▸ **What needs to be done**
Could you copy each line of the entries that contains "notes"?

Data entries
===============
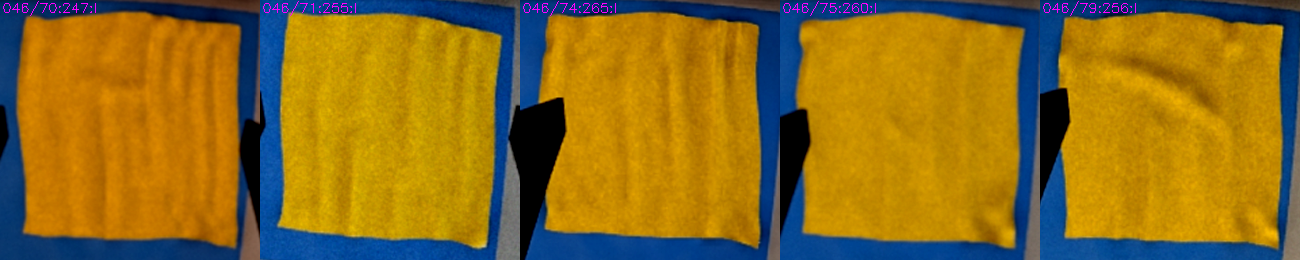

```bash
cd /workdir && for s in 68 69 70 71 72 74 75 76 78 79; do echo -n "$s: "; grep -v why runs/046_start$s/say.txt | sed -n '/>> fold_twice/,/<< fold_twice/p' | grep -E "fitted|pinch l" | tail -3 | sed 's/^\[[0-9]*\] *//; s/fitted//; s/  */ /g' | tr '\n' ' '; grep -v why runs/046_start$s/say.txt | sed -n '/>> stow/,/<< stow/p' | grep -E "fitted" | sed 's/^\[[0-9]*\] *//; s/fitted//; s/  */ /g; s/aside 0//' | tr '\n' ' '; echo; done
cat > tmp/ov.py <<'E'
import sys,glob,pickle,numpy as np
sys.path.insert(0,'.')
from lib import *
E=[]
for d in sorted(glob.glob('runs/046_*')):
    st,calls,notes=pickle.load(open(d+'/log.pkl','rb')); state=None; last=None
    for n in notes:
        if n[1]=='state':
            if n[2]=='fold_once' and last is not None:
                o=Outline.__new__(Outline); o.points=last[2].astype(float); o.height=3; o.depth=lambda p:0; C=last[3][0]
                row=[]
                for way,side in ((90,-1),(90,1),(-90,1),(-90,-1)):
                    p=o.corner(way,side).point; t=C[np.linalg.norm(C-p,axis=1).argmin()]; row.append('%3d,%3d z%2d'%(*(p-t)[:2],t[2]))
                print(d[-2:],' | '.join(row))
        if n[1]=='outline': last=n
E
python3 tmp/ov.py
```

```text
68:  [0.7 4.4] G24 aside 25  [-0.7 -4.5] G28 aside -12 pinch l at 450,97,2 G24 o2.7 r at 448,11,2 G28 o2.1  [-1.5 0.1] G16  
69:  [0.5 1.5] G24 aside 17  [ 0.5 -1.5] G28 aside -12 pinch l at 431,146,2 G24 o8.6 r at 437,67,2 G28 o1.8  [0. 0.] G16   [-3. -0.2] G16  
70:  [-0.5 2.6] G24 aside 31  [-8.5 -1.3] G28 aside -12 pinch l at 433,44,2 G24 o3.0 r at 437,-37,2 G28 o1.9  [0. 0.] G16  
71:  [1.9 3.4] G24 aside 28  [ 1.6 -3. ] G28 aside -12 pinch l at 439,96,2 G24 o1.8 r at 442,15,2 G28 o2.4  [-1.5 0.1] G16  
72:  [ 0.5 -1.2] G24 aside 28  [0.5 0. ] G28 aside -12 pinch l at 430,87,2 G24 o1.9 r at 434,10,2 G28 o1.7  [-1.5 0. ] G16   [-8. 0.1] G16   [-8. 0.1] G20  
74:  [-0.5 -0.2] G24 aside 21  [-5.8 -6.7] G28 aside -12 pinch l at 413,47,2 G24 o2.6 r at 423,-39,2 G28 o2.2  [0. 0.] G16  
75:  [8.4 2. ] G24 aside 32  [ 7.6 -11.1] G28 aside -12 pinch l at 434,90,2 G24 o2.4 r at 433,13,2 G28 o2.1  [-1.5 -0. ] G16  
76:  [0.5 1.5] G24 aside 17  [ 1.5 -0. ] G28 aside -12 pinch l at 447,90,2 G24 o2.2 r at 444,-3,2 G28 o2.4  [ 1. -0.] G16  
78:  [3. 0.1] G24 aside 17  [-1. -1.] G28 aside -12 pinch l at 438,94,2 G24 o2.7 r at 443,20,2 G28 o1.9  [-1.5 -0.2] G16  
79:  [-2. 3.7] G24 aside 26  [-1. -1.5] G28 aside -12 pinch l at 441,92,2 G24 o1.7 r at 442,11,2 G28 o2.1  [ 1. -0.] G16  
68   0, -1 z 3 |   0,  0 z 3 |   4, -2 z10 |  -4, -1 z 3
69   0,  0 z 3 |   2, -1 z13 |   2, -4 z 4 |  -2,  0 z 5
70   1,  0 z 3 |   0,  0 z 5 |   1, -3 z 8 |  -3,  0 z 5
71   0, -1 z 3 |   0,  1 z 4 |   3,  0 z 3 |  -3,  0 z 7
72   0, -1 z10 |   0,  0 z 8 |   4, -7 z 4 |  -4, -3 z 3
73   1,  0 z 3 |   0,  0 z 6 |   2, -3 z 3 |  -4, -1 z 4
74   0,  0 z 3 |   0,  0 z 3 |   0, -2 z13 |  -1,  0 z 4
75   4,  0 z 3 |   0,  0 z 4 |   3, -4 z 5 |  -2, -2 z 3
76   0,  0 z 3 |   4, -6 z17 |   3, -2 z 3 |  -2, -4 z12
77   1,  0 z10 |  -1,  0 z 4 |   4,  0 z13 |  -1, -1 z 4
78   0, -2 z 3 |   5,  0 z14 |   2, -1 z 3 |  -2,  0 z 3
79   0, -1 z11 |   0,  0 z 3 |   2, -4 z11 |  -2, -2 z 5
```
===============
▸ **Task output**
    st,calls,notes=pickle.load(open(d+'/log.pkl','rb')); state=None; last=None
    for n in notes:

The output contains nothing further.